※クベリさんへ捧げ物。BLですのでご注意を。
人魚姫パロディです



 荒波が船の腹に体当たりを繰り返す。この船は国内でも上等な部類に入るけれど、流石に駄目かもしれない。大粒の雨が頬を弾き、濡れた髪は額に張り付いていた。立っている船員は殆どいない。僕でさえ舵を支えにしてやっと転がらずに済んでいるのだ、船旅の経験なんて無いに等しい彼らがこの嵐を乗り切れる筈が無い。

「っ、う」

 一際大きい波が船体を直撃し、僕はバランスを崩して倒れこんだ。大きく揺れる甲板の上で咄嗟に受身の態勢を取る。大自然の前ではそれだけしか出来なかった。遠くで誰かが叫んでいる。応えるように、僕も大声で返事を返した。口内に雨粒が落ちてきて苦しい。それでも叫んだ。叫び続けた。途中で言葉にならなくなって、獣のように吼えていた。

「――帝人!」

 切ないほど必死に、喉が切れそうな程僕を呼ぶその人。聞いたことの無い声だ。でも、とても心地よい声音――。
 場に合わず恍惚の表情をした僕の視界は、行き成り蒼に染まった。海に投げ出されたのだ。息が出来ない。助けて、誰か、誰か、誰か!
 不意に耳元で誰かが囁いた。柔らかい音、美しい声域。喉がすっと通って、薄い酸素が肺を満たす。
 彷徨わせた両手を暖かい掌が包み込む。その人が誰か確認する前に、意識は深層へ沈んでしまった。





「――……♪」

 歌が聴こえる。海中の夢々しい世界で聞いた音が、繋がり合ってメロディーになっている。柔らかくて、心の底にストンと落ちるような、深く優しい声。
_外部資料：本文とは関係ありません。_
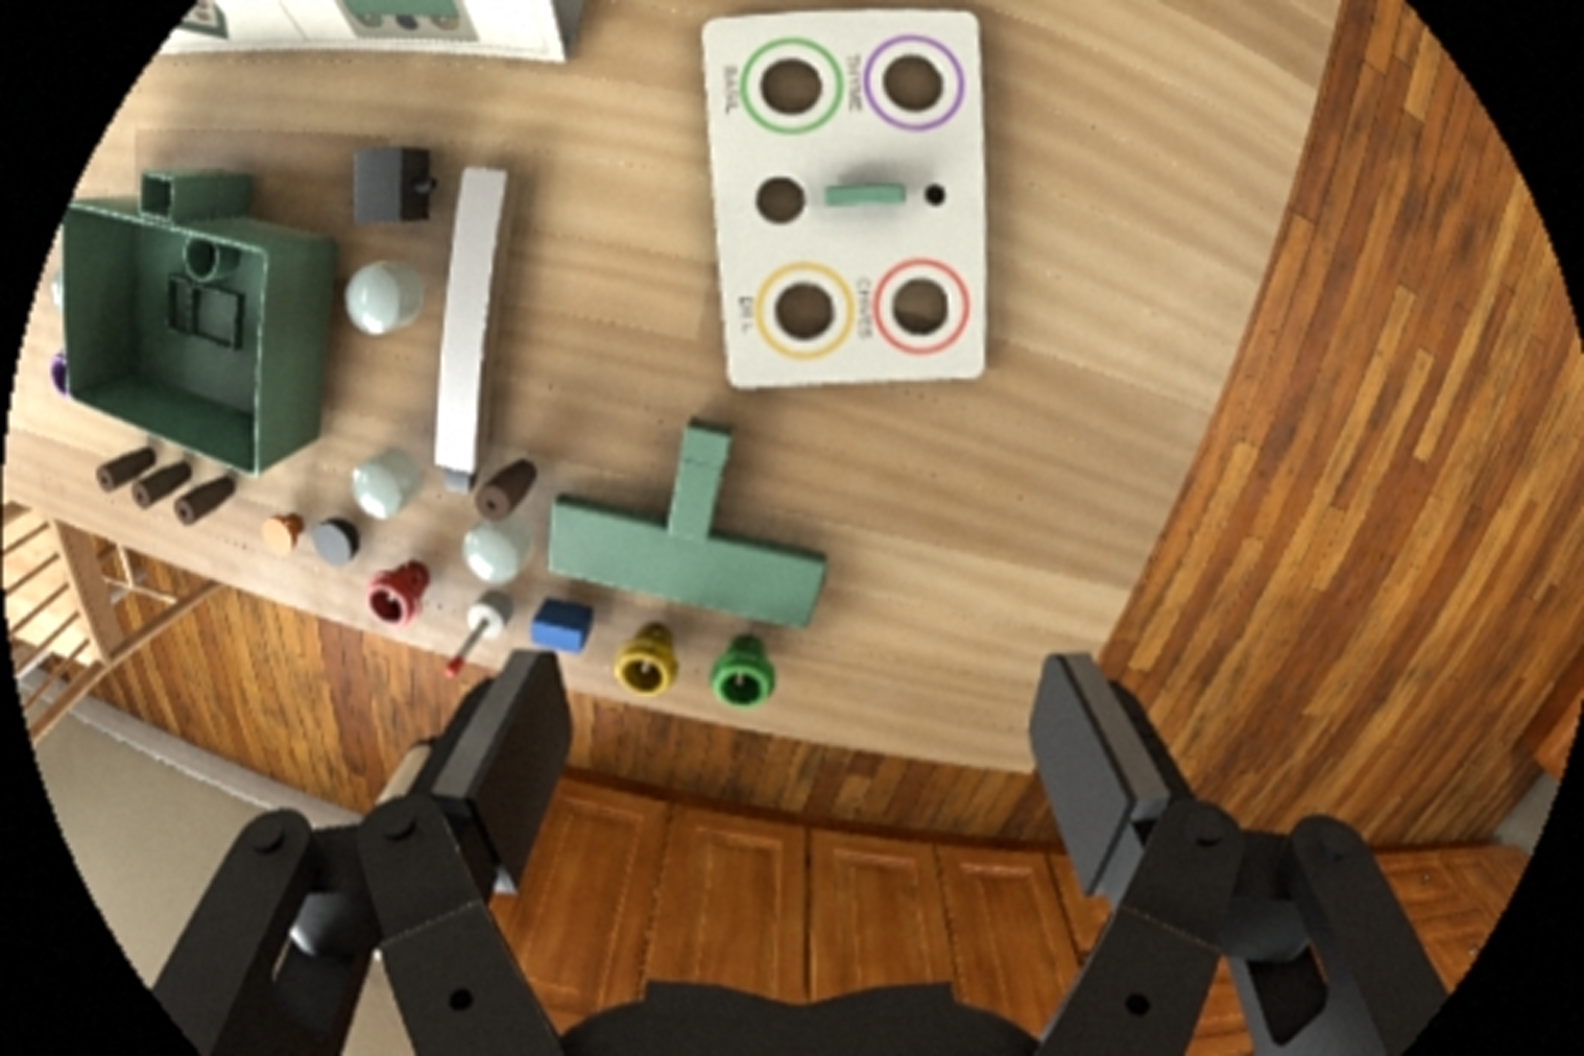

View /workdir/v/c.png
艶やかな髪の麗人を思い、思わず微笑を浮かべた。塩の香りが鼻腔を掠め、誘われるように目を開ける。

「……!」

 まず、煌めく金糸が目に入った。次に、つるりと滑らかな白い肌。逞しい腕。程よく割れた腹筋。……腹筋?

「! 起きたか」

 紛れも無い、安定した低音。喉は一部分だけ突き出ており、男のものだと分かった。鍛え上げられた身体に眩暈を覚える。見惚れたんじゃない、衝撃を受けたのだ。脳内で作り上げられた理想が音を立てて崩れ落ちた。

「お、男……」
「大丈夫か? 海水は飲んでねぇみたいだが……っと、あぶね」

 男が身を乗り出してきたので、慌てて後ずさりをした。が、波に揉まれ疲労した体は思うように機能せず、肘が揺れて地面に頭を打ち付けそうになる。いっそ後頭部強打で記憶を失くしたかったが、男の硬く大きい手がそれをさせなかった。どう考えても相手が男だという事実が帝人を混乱させる。魅惑の声の持ち主が同性。帝人王子の初恋は無残に砕け散った。
 男に支えられ体を起こした瞬間、更なる驚愕が訪れる。

「え、足……?」

 しなやかな身体を辿っていくと、本来足があるべき場所に魚類の尾ひれが生えていた。思考回路は完全に停止。ただ、鱗の美しさだけが脳裏に焼きつく。
 無言で男を見上げた。戸惑いの色が隠せない。よほど不安げな表情だったのか、男は悲しげに笑って僕の頭をくしゃりと撫でた。手はすぐに離される。笑みを浮かべたまま目立った傷がないことを確認し、最後に風に飛ばされそうな声で名を告げた。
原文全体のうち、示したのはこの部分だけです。